If, as expected, the Senate confirms Judge Michael Chertoff to be the next secretary of homeland security, he will be greeted in his new office by an overflowing in-box and a long to-do list. It will be hard to figure out what to do first, but that has to be his first order of business. Here's my unsolicited list of priorities.
The department must finish compiling a list of the nation's most critical infrastructure and then rank the sites and sectors according to which are most at risk of terrorist attack and most vulnerable to it. According to members of Congress who have seen the list compiled so far, there is no apparent rationale for some entries other than parochialism and pork. For example, it is hard to believe that al Qaeda has much interest in attacking municipal golf courses or amusement parks other than those named "Disney." And while the financial network, the energy sector, the transportation system and the food and water supply are all critical to U.S. security, some components within each category are more critical than others, some more at risk of attack and some more vulnerable to attack.
Complicating the picture further is the fact that 85 percent of America's critical infrastructure is owned by the private sector, which has been reluctant to protect itself (and which the government has been reluctant to prod into protecting itself).
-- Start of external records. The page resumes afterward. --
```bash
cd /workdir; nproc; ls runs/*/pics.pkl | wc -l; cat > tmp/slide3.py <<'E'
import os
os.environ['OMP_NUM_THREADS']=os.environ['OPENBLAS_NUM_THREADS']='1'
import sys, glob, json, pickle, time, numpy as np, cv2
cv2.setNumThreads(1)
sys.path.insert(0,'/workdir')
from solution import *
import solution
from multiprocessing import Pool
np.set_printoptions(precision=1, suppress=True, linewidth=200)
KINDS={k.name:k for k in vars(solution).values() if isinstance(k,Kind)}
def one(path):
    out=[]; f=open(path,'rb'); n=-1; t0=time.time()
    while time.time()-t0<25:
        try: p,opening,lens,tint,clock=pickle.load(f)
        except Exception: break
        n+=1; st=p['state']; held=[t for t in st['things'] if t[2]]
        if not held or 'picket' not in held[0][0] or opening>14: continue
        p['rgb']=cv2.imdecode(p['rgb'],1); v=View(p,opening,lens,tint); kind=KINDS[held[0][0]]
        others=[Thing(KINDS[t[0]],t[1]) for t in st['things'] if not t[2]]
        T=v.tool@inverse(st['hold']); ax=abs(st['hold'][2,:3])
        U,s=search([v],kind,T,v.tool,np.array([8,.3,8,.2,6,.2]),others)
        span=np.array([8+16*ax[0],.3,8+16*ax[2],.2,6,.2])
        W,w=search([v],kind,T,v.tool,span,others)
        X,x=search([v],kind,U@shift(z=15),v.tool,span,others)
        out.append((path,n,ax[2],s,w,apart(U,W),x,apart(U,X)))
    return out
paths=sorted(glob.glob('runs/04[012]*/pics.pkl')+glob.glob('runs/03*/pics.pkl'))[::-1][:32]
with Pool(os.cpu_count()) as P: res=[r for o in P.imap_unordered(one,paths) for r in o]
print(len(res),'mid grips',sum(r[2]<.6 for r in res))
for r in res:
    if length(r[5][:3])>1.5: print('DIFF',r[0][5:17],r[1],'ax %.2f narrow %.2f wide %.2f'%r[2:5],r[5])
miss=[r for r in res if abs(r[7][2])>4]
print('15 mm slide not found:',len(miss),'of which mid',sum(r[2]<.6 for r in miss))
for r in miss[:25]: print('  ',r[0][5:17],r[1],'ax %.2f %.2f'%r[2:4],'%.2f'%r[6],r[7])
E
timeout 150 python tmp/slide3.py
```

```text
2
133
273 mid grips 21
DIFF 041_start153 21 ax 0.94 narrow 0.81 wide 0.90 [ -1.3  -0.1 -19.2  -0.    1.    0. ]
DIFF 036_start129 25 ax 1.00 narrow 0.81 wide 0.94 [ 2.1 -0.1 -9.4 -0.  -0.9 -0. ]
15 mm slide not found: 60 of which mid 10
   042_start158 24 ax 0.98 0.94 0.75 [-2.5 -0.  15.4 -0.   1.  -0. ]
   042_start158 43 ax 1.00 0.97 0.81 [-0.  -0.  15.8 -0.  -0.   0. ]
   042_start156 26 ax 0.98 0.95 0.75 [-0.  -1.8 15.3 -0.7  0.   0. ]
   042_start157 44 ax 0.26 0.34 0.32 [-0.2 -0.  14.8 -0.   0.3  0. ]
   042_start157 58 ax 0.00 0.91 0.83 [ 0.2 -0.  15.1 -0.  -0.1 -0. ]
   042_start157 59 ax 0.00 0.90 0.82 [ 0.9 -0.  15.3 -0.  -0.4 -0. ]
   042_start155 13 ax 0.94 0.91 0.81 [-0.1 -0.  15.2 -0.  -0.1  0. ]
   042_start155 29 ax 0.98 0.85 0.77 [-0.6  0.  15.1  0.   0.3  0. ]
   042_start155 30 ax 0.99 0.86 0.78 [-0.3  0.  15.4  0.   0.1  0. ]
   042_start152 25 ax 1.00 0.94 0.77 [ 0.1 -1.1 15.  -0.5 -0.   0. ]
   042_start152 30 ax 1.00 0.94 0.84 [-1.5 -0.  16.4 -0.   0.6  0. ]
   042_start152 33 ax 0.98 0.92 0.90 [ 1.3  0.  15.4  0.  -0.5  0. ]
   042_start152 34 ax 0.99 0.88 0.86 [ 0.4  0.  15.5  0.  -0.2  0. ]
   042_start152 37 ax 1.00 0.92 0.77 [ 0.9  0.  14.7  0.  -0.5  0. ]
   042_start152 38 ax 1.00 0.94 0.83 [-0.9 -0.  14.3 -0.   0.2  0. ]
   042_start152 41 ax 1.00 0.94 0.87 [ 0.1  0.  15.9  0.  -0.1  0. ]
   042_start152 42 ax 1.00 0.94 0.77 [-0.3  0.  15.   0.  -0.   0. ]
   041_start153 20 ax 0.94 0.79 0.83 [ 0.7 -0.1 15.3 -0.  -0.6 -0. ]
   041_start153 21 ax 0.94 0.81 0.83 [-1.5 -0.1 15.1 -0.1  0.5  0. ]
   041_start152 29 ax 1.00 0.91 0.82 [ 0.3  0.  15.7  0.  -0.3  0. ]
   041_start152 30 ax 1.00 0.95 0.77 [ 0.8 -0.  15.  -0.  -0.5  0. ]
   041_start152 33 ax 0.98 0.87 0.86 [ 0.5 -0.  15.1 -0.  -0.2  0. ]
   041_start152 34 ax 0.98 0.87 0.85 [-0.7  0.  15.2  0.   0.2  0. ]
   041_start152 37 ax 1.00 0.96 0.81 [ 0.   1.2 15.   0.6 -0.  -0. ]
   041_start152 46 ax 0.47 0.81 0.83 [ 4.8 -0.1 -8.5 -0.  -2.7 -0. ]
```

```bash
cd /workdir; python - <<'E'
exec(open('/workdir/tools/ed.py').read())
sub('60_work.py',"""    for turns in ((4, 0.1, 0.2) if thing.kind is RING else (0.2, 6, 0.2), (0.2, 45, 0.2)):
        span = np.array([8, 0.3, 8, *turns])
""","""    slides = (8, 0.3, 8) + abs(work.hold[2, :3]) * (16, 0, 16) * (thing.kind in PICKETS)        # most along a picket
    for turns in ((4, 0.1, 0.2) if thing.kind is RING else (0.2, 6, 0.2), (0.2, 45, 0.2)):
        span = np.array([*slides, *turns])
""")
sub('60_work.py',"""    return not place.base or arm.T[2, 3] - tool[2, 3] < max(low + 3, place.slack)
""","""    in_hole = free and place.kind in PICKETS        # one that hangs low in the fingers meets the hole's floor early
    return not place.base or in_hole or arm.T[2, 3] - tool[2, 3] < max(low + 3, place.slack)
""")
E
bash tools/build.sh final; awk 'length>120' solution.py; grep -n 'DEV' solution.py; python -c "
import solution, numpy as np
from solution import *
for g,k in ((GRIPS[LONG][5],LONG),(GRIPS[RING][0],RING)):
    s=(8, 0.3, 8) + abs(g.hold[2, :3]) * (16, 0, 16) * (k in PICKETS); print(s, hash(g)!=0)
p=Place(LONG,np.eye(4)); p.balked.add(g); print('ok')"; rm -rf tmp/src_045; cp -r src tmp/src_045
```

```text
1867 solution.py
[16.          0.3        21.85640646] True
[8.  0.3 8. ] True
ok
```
So the secretary will need to induce the private sector to act more quickly to protect itself by signaling a willingness to support the stick of regulatory action if the carrot of persuasion fails.
It will be hard for the department to develop a credible list of critical infrastructure or to do much else, really, if it lacks intelligence on what the threats are and which are to be taken most seriously. While the bad news is that we can't protect ourselves from every threat, the good news is that we don't really have to. Some threats are bigger than others. And some aren't, in the overall scheme of things, that much of a threat at all. But without access to good intelligence, and without enough expert analysts to interpret it, the department won't be in a position to tell the difference.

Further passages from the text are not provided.